Rural counties are characterized by aging populations, low incomes, and social isolation. Many young people have departed in search of urban jobs; poverty lurks in many hollows; and the local social fabric has many holes. Despite these obvious urgent needs, an old adage still rings true: Urban counties have difficulty coping with all the latest changes; rural counties still wait for these changes to arrive.
The problem of keeping rural counties abreast of their urban counterparts is especially pronounced in the behavioral health and in the intellectual development/developmental disability (ID/DD) fields. Today, most providers in these fields are located in our urban centers. Many rural counties have no providers at all. As a very pointed example, about 85% of US counties have either inadequate or no mental health services at all. The vast majority of these counties are rural.
What can be done to begin to redress these unacceptable imbalances?

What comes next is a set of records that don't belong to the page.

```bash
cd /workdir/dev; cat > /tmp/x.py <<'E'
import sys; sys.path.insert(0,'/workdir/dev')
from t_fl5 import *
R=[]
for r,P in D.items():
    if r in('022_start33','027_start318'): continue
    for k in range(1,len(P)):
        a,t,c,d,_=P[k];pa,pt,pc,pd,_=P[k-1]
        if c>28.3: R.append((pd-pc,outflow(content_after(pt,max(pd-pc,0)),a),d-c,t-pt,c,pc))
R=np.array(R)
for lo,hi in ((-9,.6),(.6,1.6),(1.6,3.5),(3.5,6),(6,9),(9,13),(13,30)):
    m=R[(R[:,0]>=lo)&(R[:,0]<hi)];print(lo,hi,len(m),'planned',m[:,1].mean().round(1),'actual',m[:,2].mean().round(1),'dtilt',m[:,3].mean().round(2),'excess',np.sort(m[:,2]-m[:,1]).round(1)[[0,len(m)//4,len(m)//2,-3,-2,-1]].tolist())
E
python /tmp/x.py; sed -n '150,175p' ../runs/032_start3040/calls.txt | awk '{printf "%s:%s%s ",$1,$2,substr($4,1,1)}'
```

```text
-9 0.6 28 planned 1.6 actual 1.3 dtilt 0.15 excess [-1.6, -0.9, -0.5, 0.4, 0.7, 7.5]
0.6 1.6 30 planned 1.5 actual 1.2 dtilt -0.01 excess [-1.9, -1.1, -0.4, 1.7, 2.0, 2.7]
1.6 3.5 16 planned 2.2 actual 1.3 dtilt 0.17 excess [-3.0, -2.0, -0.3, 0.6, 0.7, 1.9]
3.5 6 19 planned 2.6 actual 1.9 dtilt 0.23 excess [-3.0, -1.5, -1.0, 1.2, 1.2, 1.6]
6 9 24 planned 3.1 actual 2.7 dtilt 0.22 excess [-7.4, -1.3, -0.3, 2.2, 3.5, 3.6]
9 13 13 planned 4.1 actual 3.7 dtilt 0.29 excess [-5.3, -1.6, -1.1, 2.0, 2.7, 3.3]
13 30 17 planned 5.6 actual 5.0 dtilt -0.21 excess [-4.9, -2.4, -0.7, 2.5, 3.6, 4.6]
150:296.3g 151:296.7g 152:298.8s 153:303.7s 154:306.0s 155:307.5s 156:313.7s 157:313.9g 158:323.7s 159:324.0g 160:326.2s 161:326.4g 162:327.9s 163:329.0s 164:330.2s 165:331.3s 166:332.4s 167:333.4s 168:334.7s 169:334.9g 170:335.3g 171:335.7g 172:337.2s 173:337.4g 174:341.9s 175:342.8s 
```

First, as a matter of routine practice, federal and state agencies must make a deliberate and planned effort to balance grant and contract awards between urban and rural counties. Today, this is not always done. There are many reasons why this occurs: urban counties frequently write better proposals; federal and state agencies prefer to administer a smaller number of larger grants or contracts, etc. As a result, rural counties often are left out. Such biases need to be recognized and addressed. One potentially promising way to address this issue is to require urban counties to mentor their rural cousins.
Second, federal and state agencies must develop specific programs for rural counties. Rural counties are likely to have both infrastructure and program deficits not experienced by urban counties. Further, these rural counties may need additional technical assistance in order to take advantage of federal and state programs. Such TA should be planned as part of federal and state program development targeted toward rural counties. This will require grant and contract announcements directed specifically toward rural counties.
Third, federal and state agencies must work closely together to train and incentivize behavioral health and ID/DD providers to work in rural counties. Although some excellent programs exist today, such as the HRSA National Health Service Corps, much, much more needs to be done. Workforce shortages now are at crisis levels.
Fourth, federal and state agencies must work together to implement tele-health outreach for rural counties. This will require development of infrastructure and changes in state-to-state legal restrictions on clinical practice.
Each of these recommended actions actually should be much easier to undertake today compared with a decade ago. The 2008 Mental Health Parity and Addiction Equity Act requires parity between behavioral health and general medical insurance benefits and their management not only in urban counties, but also in rural counties. Parity requirements can provide a very strong rationale for federal and state action in rural counties to improve behavioral health and ID/DD services.